Isothermal Vapor–Liquid Equilibrium for the Binary System of Trans-1,3,3,3-tetrafluoropropene and 1,1,1,3,3-Pentafluoropropane

In this work, the isothermal vapor–liquid equilibrium (VLE) of trans-1,3,3,3-tetrafluoropropene (HFO-1234ze(E)) and 1,1,1,3,3-pentafluoropropane (HFC245fa) binary system, along with the saturated vapor pressures HFO-1234ze(E) and HFC-245fa, were measured by static-analytic apparatus.

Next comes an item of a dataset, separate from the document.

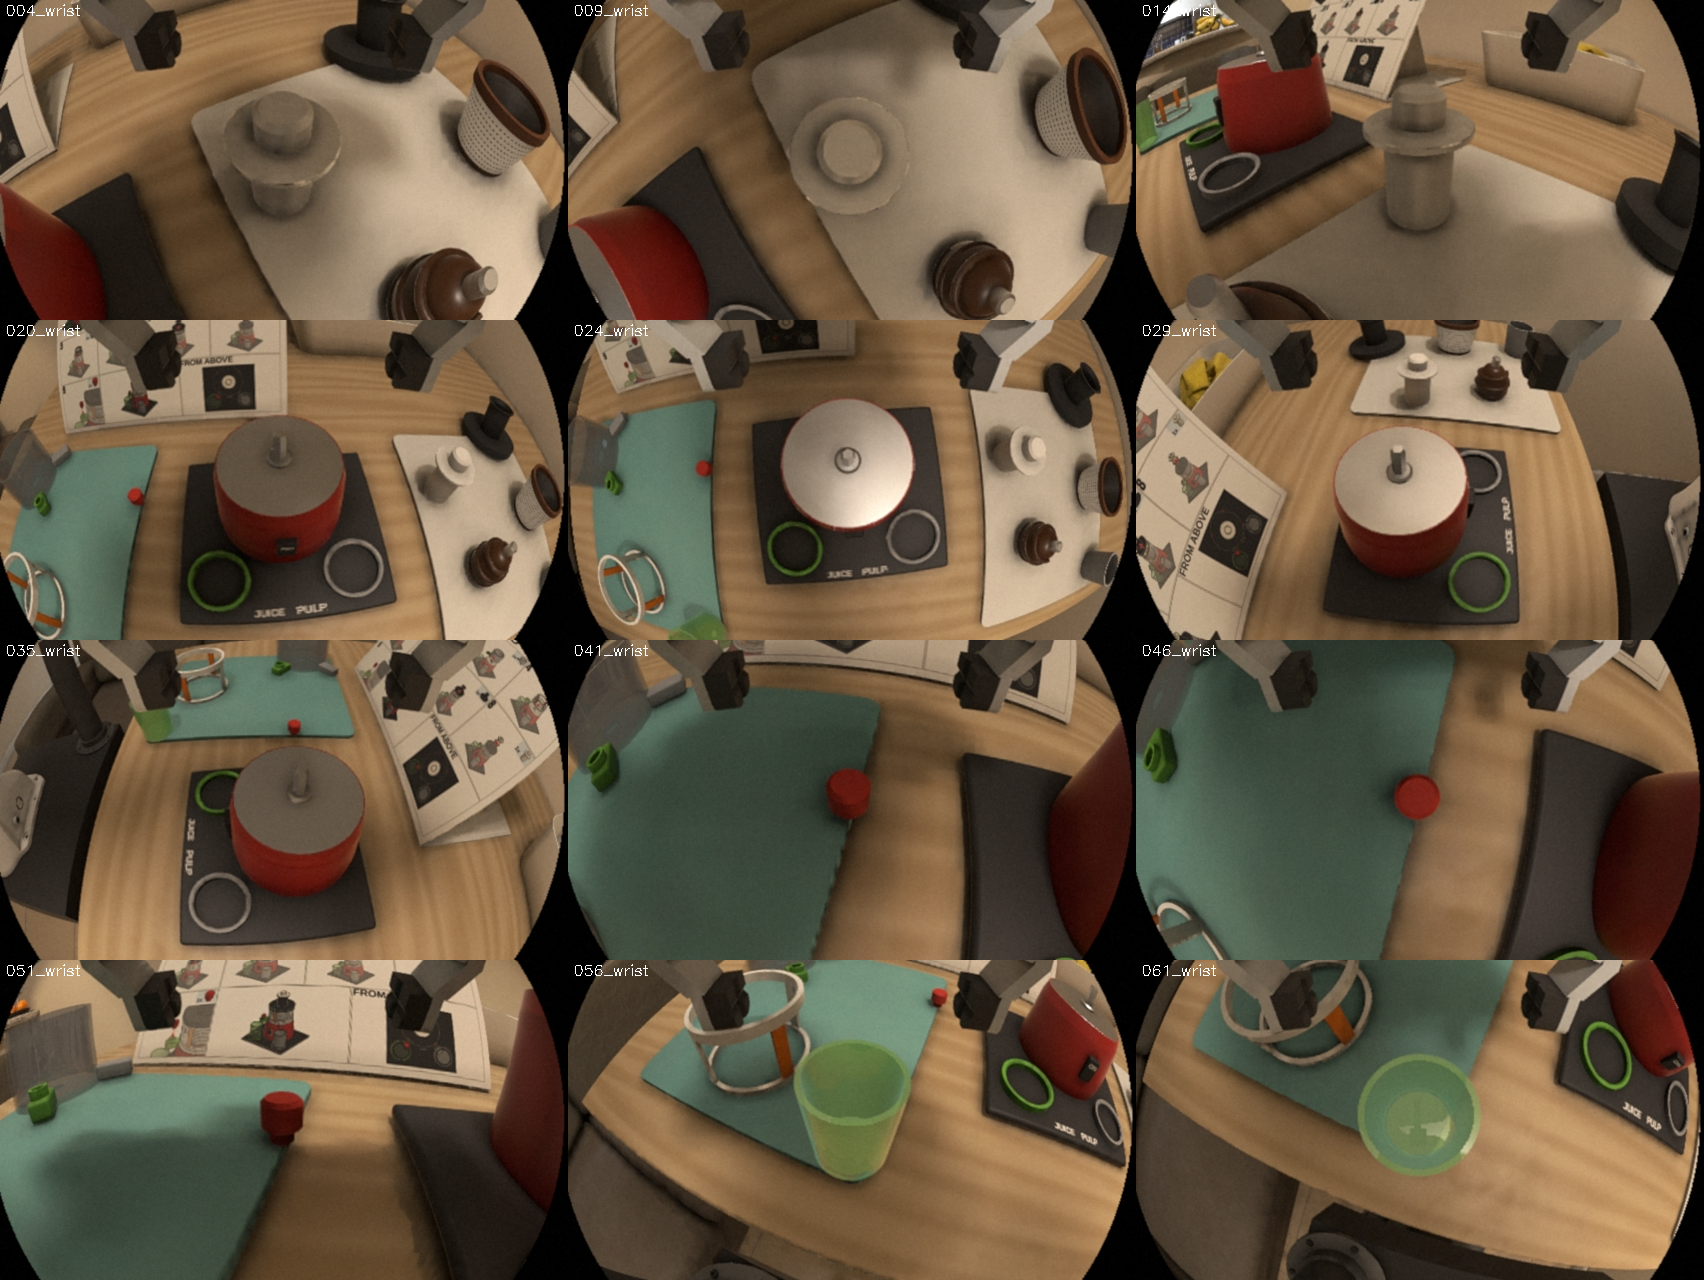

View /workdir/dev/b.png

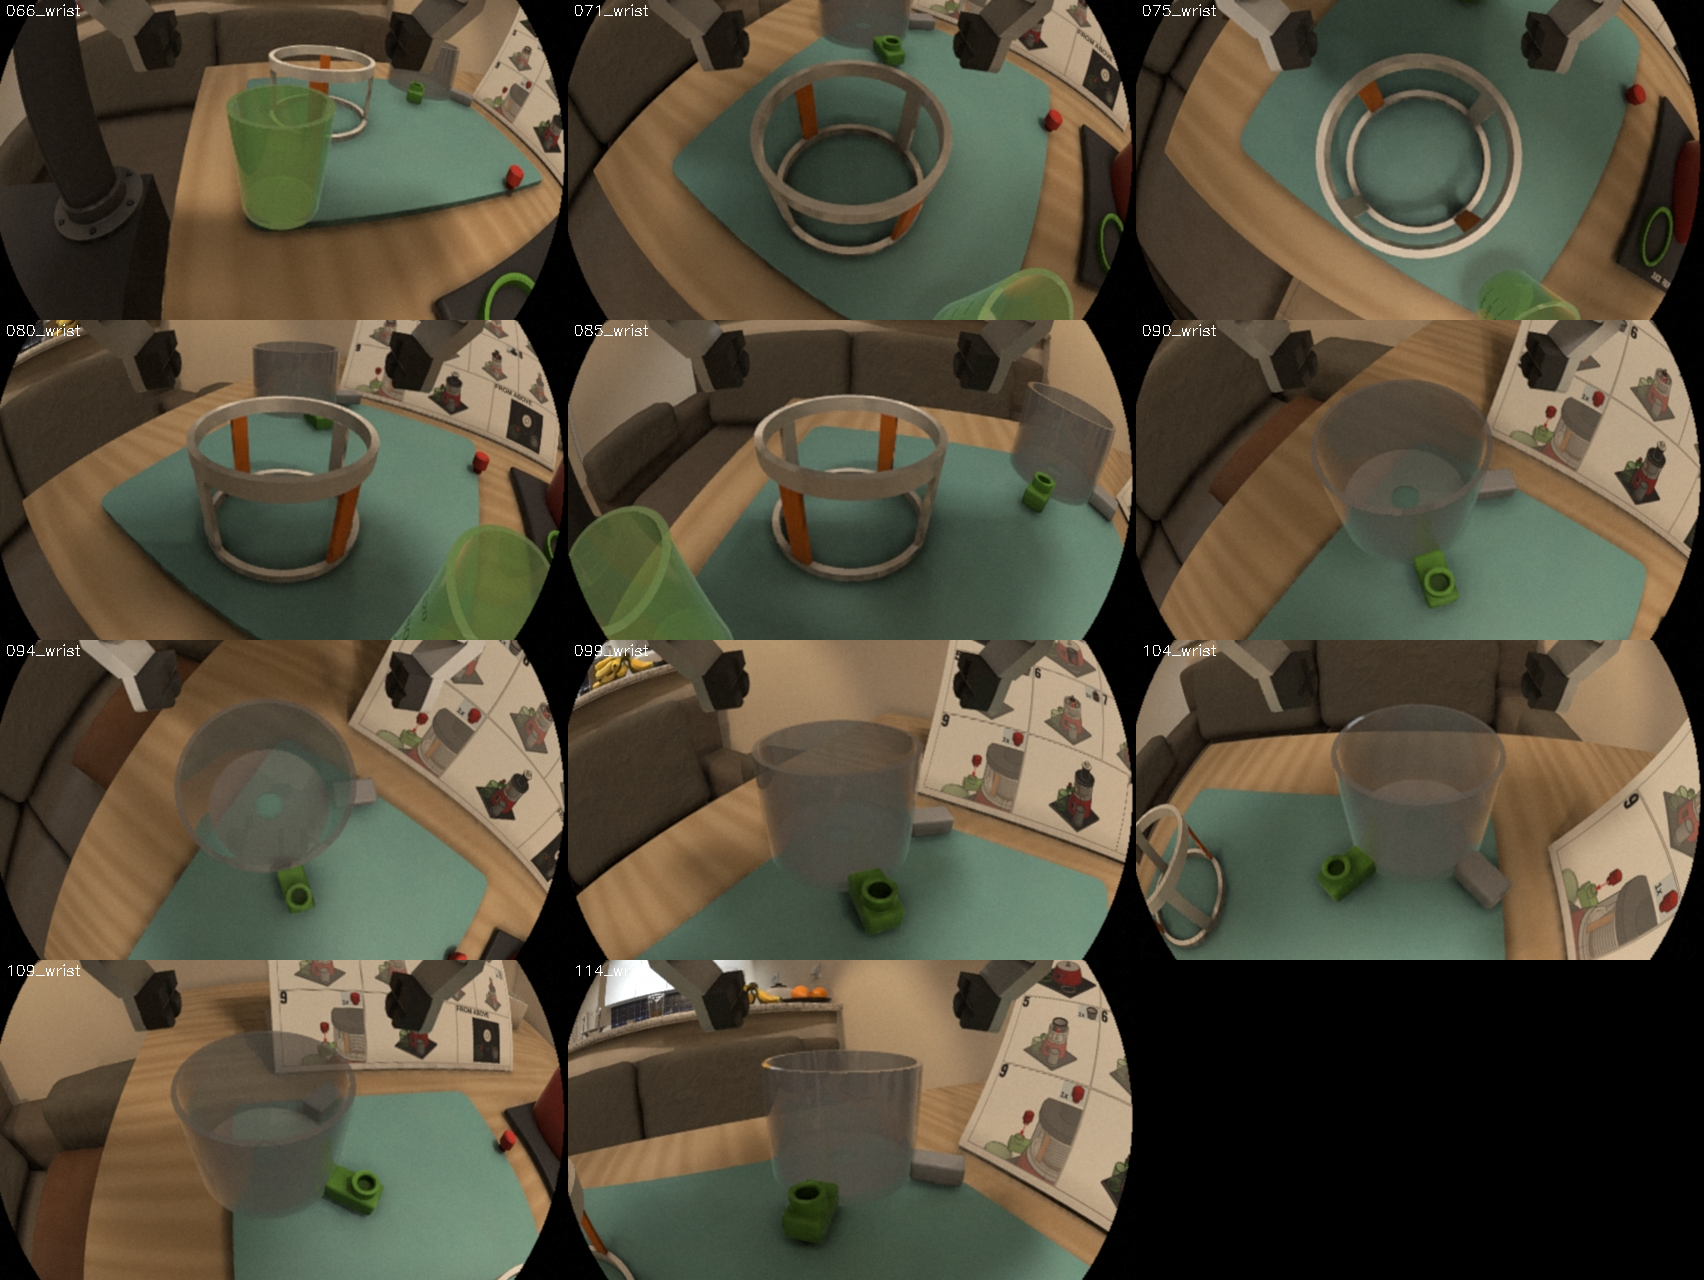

The VLE measurements of HFO-1234ze(E) + HFC-245fa binary system are performed at temperatures from (293.28 to 333.09) K, while the measurements for vapor pressures of HFO1234ze(E) and HFC-245fa were conducted in the temperature range of (263.08 to 363.01) K. The vapor pressures were correlated by the Peng-Robinson (PR) equation of state (EoS) associated with the Mathias-Copeman (MC) alpha function, and the VLE data were correlated to the PRMC-vdW model where the MC alpha function and the van der Waals (vdW) mixing rules were combined with the PR EoS. The experimental VLE data were compared with the predictive E-PPR78 model. The modeling results of the PRMC-vdW model had good agreement with the experimental VLE data, while the E-PPR78 model shows negative bias in the prediction of equilibrium pressures. The experimental VLE data were also compared with literature data for consistency checks. The two sets of VLE data were basically consistent, while a discrepancy was found when analyzing the relationship between binary interaction parameter k ij and temperature.